L’eredità di Grazia Cherchi

Grazia Cherchi è tornata. A lei devo una lunga serie di innamoramenti letterari che è iniziata con Descrizioni di descrizioni di Pier Paolo Pasolini e una lista di letture che non ho ancora esaurito, anni dopo essere salita a bordo del suo Scompartimento per lettori e taciturni: lo ricordo come uno dei miei passaggi obbligati per definire la persona che legge che sono poi diventata.

La sua è stata una vita dedicata ai libri, come giornalista, editor e curatrice editoriale, prima ancora che scrittrice. A lei e Piergiorgio Bellocchio dobbiamo l’esperimento dei “Quaderni piacentini” che ha tracciato una diversa idea di letteratura tra gli anni Sessanta e Settanta. Alle sue cure (al suo fiuto e alle sue forbici) le storie di Baricco, Benni e tanti altri che sono ancora sugli scaffali.

È stata un esempio di dedizione alla parola schietta e senza fronzoli, ha sempre creduto che la letteratura non dovesse avere a che fare con la noia ma con l’intelligenza, ha sempre scartato il troppo per scegliere l’essenziale. Ci ha insegnato un modo di intendere il mestiere dei libri come forma di rispetto e di amore per le parole, come una salda presa di posizione dalla parte di chi legge.

Fatiche d’amore perdute è il suo unico romanzo, dato alle stampe nel 1993, due anni prima della sua morte e sette dopo i racconti di Basta poco per sentirsi soli – che è uscito nel 1986 per l’editore Tringale e oggi si trova nel catalogo di Papero Editore e in qualche copia di E/O tra l’usato.

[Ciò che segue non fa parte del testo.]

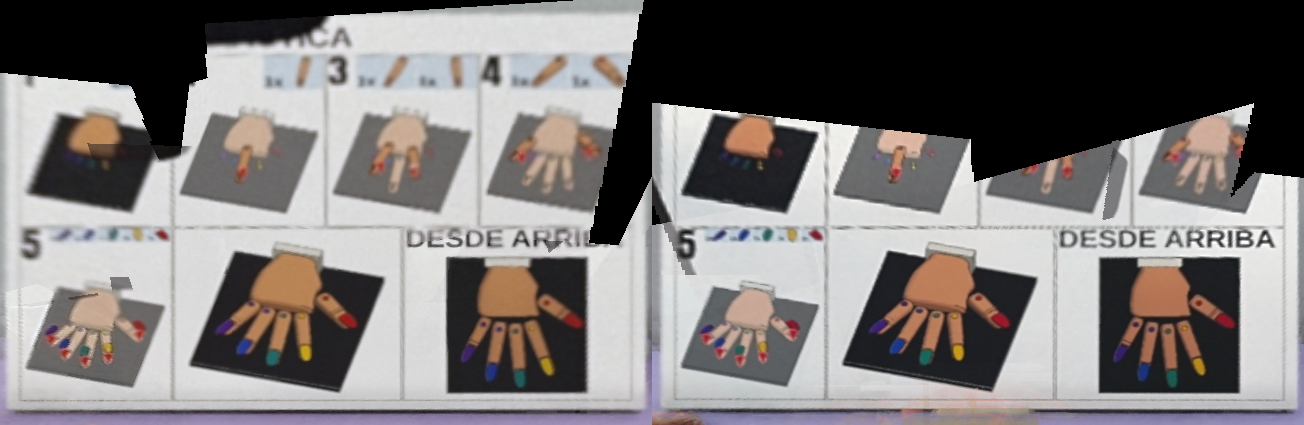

Non so dirvi se sia il romanzo migliore che leggerete quest’anno, ma quello che è certo è che le sue pagine – che minimum fax ha riportato in libreria, accompagnate dalle parole di Fabio Stassi e Daria Bignardi – sono un invito a tornare a parlare di lei, per conoscerla e riscoprire l’eredità che ci ha consegnato.